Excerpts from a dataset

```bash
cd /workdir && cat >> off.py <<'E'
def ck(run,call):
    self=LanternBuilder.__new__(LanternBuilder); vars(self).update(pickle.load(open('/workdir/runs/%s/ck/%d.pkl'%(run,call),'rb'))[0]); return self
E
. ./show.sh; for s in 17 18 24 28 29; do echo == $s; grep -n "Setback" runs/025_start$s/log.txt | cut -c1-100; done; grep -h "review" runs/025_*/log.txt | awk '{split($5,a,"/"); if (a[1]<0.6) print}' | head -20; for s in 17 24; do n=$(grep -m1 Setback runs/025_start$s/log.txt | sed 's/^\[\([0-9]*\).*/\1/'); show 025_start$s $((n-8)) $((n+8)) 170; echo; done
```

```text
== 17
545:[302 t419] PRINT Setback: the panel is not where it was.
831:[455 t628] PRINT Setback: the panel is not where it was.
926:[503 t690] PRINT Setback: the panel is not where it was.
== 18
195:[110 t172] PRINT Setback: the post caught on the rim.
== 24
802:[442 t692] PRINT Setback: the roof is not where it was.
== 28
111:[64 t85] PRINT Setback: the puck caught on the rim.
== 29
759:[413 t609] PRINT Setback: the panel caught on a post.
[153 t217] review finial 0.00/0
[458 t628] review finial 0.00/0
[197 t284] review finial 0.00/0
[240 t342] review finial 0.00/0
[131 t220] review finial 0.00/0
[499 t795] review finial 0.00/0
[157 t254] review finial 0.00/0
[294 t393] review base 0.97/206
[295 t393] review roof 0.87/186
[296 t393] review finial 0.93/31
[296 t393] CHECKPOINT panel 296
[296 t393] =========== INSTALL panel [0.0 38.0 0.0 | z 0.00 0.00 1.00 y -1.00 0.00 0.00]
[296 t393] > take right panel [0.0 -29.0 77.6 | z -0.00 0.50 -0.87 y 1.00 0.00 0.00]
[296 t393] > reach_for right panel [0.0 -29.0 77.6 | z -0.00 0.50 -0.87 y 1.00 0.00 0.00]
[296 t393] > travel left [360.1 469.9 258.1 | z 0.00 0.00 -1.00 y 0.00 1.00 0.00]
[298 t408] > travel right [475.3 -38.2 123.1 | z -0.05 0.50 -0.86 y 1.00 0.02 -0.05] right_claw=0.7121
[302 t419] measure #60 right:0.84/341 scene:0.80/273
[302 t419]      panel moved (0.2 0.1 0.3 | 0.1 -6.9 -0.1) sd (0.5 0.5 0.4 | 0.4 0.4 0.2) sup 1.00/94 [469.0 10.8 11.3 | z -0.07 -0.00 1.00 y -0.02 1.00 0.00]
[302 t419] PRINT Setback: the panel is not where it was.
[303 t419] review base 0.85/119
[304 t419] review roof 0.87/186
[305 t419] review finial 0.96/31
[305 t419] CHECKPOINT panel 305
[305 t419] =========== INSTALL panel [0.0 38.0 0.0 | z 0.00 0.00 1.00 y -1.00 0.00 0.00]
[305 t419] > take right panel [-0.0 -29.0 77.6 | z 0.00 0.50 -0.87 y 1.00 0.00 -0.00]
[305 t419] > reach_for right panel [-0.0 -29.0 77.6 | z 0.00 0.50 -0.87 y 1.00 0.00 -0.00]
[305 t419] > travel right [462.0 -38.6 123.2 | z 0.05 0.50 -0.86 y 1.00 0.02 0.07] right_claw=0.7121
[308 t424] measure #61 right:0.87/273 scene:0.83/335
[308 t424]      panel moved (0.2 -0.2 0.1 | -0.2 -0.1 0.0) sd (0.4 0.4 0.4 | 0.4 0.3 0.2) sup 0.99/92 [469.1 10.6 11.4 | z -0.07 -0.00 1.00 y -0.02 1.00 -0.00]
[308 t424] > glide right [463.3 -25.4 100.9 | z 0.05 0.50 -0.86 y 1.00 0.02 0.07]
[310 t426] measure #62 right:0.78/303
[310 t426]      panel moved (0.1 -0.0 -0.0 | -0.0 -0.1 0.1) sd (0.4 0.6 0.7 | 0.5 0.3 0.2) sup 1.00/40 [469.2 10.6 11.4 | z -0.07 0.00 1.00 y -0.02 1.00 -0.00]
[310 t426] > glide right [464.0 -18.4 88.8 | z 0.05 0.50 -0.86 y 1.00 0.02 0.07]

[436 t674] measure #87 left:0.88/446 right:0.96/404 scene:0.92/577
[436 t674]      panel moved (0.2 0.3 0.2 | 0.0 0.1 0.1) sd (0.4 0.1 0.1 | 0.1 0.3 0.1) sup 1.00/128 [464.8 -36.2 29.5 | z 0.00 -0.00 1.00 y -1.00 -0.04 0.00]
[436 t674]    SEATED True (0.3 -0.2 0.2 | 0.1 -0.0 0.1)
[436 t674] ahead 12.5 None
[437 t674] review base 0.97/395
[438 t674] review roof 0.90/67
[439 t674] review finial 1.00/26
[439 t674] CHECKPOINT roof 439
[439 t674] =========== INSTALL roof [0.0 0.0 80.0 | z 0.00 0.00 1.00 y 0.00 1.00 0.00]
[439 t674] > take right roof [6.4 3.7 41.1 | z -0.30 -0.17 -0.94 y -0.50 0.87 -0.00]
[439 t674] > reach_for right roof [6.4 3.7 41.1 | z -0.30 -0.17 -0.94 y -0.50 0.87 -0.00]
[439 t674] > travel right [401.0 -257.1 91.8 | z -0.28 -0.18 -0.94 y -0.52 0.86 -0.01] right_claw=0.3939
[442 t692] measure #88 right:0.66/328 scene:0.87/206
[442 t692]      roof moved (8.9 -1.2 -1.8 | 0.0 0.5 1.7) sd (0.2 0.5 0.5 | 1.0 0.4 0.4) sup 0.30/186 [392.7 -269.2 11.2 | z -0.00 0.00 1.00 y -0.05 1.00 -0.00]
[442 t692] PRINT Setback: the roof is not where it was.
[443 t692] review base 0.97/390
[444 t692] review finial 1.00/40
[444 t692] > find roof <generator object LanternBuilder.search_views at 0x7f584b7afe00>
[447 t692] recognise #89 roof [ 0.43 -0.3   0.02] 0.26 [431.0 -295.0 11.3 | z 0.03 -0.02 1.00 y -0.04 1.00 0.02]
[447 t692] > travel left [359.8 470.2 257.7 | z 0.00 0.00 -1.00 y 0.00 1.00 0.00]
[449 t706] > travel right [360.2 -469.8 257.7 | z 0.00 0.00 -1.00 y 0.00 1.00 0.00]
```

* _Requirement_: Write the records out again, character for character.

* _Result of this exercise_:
```bash
cd /workdir && cat >> off.py <<'E'
def ck(run,call):
    self=LanternBuilder.__new__(LanternBuilder); vars(self).update(pickle.load(open('/workdir/runs/%s/ck/%d.pkl'%(run,call),'rb'))[0]); return self
E
. ./show.sh; for s in 17 18 24 28 29; do echo == $s; grep -n "Setback" runs/025_start$s/log.txt | cut -c1-100; done; grep -h "review" runs/025_*/log.txt | awk '{split($5,a,"/"); if (a[1]<0.6) print}' | head -20; for s in 17 24; do n=$(grep -m1 Setback runs/025_start$s/log.txt | sed 's/^\[\([0-9]*\).*/\1/'); show 025_start$s $((n-8)) $((n+8)) 170; echo; done
```

```text
== 17
545:[302 t419] PRINT Setback: the panel is not where it was.
831:[455 t628] PRINT Setback: the panel is not where it was.
926:[503 t690] PRINT Setback: the panel is not where it was.
== 18
195:[110 t172] PRINT Setback: the post caught on the rim.
== 24
802:[442 t692] PRINT Setback: the roof is not where it was.
== 28
111:[64 t85] PRINT Setback: the puck caught on the rim.
== 29
759:[413 t609] PRINT Setback: the panel caught on a post.
[153 t217] review finial 0.00/0
[458 t628] review finial 0.00/0
[197 t284] review finial 0.00/0
[240 t342] review finial 0.00/0
[131 t220] review finial 0.00/0
[499 t795] review finial 0.00/0
[157 t254] review finial 0.00/0
[294 t393] review base 0.97/206
[295 t393] review roof 0.87/186
[296 t393] review finial 0.93/31
[296 t393] CHECKPOINT panel 296
[296 t393] =========== INSTALL panel [0.0 38.0 0.0 | z 0.00 0.00 1.00 y -1.00 0.00 0.00]
[296 t393] > take right panel [0.0 -29.0 77.6 | z -0.00 0.50 -0.87 y 1.00 0.00 0.00]
[296 t393] > reach_for right panel [0.0 -29.0 77.6 | z -0.00 0.50 -0.87 y 1.00 0.00 0.00]
[296 t393] > travel left [360.1 469.9 258.1 | z 0.00 0.00 -1.00 y 0.00 1.00 0.00]
[298 t408] > travel right [475.3 -38.2 123.1 | z -0.05 0.50 -0.86 y 1.00 0.02 -0.05] right_claw=0.7121
[302 t419] measure #60 right:0.84/341 scene:0.80/273
[302 t419]      panel moved (0.2 0.1 0.3 | 0.1 -6.9 -0.1) sd (0.5 0.5 0.4 | 0.4 0.4 0.2) sup 1.00/94 [469.0 10.8 11.3 | z -0.07 -0.00 1.00 y -0.02 1.00 0.00]
[302 t419] PRINT Setback: the panel is not where it was.
[303 t419] review base 0.85/119
[304 t419] review roof 0.87/186
[305 t419] review finial 0.96/31
[305 t419] CHECKPOINT panel 305
[305 t419] =========== INSTALL panel [0.0 38.0 0.0 | z 0.00 0.00 1.00 y -1.00 0.00 0.00]
[305 t419] > take right panel [-0.0 -29.0 77.6 | z 0.00 0.50 -0.87 y 1.00 0.00 -0.00]
[305 t419] > reach_for right panel [-0.0 -29.0 77.6 | z 0.00 0.50 -0.87 y 1.00 0.00 -0.00]
[305 t419] > travel right [462.0 -38.6 123.2 | z 0.05 0.50 -0.86 y 1.00 0.02 0.07] right_claw=0.7121
[308 t424] measure #61 right:0.87/273 scene:0.83/335
[308 t424]      panel moved (0.2 -0.2 0.1 | -0.2 -0.1 0.0) sd (0.4 0.4 0.4 | 0.4 0.3 0.2) sup 0.99/92 [469.1 10.6 11.4 | z -0.07 -0.00 1.00 y -0.02 1.00 -0.00]
[308 t424] > glide right [463.3 -25.4 100.9 | z 0.05 0.50 -0.86 y 1.00 0.02 0.07]
[310 t426] measure #62 right:0.78/303
[310 t426]      panel moved (0.1 -0.0 -0.0 | -0.0 -0.1 0.1) sd (0.4 0.6 0.7 | 0.5 0.3 0.2) sup 1.00/40 [469.2 10.6 11.4 | z -0.07 0.00 1.00 y -0.02 1.00 -0.00]
[310 t426] > glide right [464.0 -18.4 88.8 | z 0.05 0.50 -0.86 y 1.00 0.02 0.07]

[436 t674] measure #87 left:0.88/446 right:0.96/404 scene:0.92/577
[436 t674]      panel moved (0.2 0.3 0.2 | 0.0 0.1 0.1) sd (0.4 0.1 0.1 | 0.1 0.3 0.1) sup 1.00/128 [464.8 -36.2 29.5 | z 0.00 -0.00 1.00 y -1.00 -0.04 0.00]
[436 t674]    SEATED True (0.3 -0.2 0.2 | 0.1 -0.0 0.1)
[436 t674] ahead 12.5 None
[437 t674] review base 0.97/395
[438 t674] review roof 0.90/67
[439 t674] review finial 1.00/26
[439 t674] CHECKPOINT roof 439
[439 t674] =========== INSTALL roof [0.0 0.0 80.0 | z 0.00 0.00 1.00 y 0.00 1.00 0.00]
[439 t674] > take right roof [6.4 3.7 41.1 | z -0.30 -0.17 -0.94 y -0.50 0.87 -0.00]
[439 t674] > reach_for right roof [6.4 3.7 41.1 | z -0.30 -0.17 -0.94 y -0.50 0.87 -0.00]
[439 t674] > travel right [401.0 -257.1 91.8 | z -0.28 -0.18 -0.94 y -0.52 0.86 -0.01] right_claw=0.3939
[442 t692] measure #88 right:0.66/328 scene:0.87/206
[442 t692]      roof moved (8.9 -1.2 -1.8 | 0.0 0.5 1.7) sd (0.2 0.5 0.5 | 1.0 0.4 0.4) sup 0.30/186 [392.7 -269.2 11.2 | z -0.00 0.00 1.00 y -0.05 1.00 -0.00]
[442 t692] PRINT Setback: the roof is not where it was.
[443 t692] review base 0.97/390
[444 t692] review finial 1.00/40
[444 t692] > find roof <generator object LanternBuilder.search_views at 0x7f584b7afe00>
[447 t692] recognise #89 roof [ 0.43 -0.3   0.02] 0.26 [431.0 -295.0 11.3 | z 0.03 -0.02 1.00 y -0.04 1.00 0.02]
[447 t692] > travel left [359.8 470.2 257.7 | z 0.00 0.00 -1.00 y 0.00 1.00 0.00]
[449 t706] > travel right [360.2 -469.8 257.7 | z 0.00 0.00 -1.00 y 0.00 1.00 0.00]
```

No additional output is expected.